When machine learning meets software engineering
Search, advertising, machine translation, voice recognition, and even design advice for presentations and word processing documents: it almost seems as if every application nowadays “needs” AI-powered features. This certainly appears to be the case at Microsoft, where an ever-increasing number of software engineering teams incorporates machine learning in their products or processes.
In theory, machine learning workflows at Microsoft consist of nine consecutive stages:
In the model requirements stage designers decide which features can be implemented using machine learning and what types of models are most appropriate.
During data collection teams look for existing datasets or create their own. Early versions of models may already be trained during this stage.
Data cleaning is done to remove inaccurate and noisy records from the dataset.
Data labelling is done to assign to each record.
Feature engineering involves extraction and selection of features for machine learning models.
During model training the models are trained and tuned on the labelled dataset.
The performance of the model is measured during model evaluation. For critical domains this stage might also involve extensive human evaluation.
The inference code of the model is deployed to production.
The model is continuously monitored for errors during real-world execution.
In practice, machine learning workflows are highly non-linear and include several feedback loops. Non-linearity and feedback loops are also a major part of agile processes. However, machine learning requires a much greater amount of experimentation than software engineering.
Ongoing research suggests that software engineers find it hard to integrate machine learning into their existing processes, possibly due to issues arising from the inherent differences between machine learning and software engineering. This paper therefore aims to provide some insights into ML-specific best practices at Microsoft.
The researchers collected data using interviews with 14 senior engineers and surveys with 551 engineers at Microsoft. The data show that AI is used throughout the company; not only to implement features in end-user applications, but also for internal analyses and incident reporting.
Respondents mentioned a number of different challenges, along with lessons learnt which the researchers have converted into best practices.
The first major challenge is tooling. Ideally, one would want a seamless development experience with a lot of automation that covers all nine stages in the ML workflow. Sadly, integrating machine learning components into larger software systems can be very hard due to the aforementioned differences between machine learning and software engineering.
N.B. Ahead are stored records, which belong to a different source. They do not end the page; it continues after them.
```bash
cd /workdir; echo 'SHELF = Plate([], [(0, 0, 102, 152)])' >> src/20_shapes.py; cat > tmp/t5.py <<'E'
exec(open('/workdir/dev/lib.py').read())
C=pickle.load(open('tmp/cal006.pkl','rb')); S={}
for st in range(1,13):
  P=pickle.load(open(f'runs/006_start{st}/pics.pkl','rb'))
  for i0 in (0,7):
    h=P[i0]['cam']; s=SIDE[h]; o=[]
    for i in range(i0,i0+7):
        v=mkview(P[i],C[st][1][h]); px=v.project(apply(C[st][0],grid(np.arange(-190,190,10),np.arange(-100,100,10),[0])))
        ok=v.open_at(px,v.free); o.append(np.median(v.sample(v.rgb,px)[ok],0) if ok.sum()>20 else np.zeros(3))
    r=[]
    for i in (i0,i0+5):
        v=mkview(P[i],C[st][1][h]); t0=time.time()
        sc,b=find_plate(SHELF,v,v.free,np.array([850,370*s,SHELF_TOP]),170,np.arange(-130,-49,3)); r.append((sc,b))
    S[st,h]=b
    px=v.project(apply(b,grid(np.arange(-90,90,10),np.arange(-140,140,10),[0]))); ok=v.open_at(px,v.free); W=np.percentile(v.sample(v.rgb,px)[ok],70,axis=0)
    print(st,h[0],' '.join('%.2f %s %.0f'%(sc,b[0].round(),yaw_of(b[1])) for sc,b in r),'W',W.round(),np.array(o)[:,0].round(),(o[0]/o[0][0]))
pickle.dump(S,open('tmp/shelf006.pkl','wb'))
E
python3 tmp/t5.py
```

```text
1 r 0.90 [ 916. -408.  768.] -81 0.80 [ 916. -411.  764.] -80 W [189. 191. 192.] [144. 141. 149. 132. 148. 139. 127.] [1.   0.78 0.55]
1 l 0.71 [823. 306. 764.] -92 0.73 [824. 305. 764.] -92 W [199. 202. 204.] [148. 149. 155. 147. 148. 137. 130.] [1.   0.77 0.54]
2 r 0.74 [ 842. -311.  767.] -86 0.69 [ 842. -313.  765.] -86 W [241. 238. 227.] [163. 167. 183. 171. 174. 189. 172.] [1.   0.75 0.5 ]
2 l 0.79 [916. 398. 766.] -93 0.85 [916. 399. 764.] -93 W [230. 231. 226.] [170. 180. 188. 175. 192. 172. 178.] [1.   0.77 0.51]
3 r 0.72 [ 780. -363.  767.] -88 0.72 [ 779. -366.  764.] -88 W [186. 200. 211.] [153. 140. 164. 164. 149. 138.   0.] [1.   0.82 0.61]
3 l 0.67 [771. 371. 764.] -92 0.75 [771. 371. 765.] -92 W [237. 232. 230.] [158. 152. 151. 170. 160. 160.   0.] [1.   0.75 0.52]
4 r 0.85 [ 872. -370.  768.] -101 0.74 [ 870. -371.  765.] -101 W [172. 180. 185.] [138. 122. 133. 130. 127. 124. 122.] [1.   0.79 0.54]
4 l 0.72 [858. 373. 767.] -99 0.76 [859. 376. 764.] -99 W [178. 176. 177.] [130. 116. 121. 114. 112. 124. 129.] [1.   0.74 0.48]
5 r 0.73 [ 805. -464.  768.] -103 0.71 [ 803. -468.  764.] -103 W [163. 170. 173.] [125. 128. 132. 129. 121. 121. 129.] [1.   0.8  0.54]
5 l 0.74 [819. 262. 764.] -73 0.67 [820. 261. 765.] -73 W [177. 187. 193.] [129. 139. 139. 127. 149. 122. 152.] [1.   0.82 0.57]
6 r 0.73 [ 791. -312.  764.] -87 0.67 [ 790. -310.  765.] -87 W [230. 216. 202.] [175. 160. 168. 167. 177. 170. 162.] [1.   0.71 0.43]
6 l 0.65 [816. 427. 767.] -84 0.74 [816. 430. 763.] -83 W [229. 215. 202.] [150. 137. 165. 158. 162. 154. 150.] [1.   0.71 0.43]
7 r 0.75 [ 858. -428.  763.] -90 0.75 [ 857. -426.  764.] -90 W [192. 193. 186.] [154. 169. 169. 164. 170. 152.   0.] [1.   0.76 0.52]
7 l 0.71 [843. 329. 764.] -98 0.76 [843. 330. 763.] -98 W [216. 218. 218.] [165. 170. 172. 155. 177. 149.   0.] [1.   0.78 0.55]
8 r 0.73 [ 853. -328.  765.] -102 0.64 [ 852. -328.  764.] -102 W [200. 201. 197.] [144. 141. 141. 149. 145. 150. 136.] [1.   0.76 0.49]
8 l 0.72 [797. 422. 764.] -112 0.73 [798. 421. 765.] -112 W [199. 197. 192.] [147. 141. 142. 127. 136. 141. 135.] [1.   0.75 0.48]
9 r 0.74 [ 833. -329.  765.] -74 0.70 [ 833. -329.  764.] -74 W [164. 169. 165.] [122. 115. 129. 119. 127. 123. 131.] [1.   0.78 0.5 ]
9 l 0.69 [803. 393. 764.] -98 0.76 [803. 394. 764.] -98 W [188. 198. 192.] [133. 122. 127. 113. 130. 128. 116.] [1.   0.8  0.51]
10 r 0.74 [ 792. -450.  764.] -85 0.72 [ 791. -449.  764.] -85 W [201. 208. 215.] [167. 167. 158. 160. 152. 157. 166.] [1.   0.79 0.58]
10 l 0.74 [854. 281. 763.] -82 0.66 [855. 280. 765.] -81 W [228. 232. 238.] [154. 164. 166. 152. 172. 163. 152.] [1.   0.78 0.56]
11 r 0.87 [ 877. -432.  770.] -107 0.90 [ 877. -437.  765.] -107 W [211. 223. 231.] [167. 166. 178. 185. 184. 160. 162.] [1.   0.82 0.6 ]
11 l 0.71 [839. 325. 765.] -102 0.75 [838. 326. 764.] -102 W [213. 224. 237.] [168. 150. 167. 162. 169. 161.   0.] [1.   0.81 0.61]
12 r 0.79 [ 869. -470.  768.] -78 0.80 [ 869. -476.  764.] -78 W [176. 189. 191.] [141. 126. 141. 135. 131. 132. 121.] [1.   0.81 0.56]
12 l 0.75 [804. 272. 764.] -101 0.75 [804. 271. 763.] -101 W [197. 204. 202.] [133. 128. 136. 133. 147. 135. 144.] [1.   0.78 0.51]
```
Respondents report making use of internal infrastructure, specialised pipelines,
rich dashboards which show the value that’s provided to users, and development
tools that make machine learning easier to apply by engineers with varying
levels of experience:
Visual tools help beginning data scientists when
getting started, but once they know the ropes and branch out, such tools may get
in their way and they may need something else.
The second major challenge is data availability, collection, cleaning, and management. Collecting data is expensive: any existing data should be reused as much as possible to reduce duplicated efforts, while automation can be used to lower the costs of collecting new data.
Moreover, rapid evolution of data sources requires the use of data management tools to avoid fragmentation of data and model management activities. The article mentions an example where models are versioned with provenance tags that explain which data they were trained on and which version of the model (code) was used.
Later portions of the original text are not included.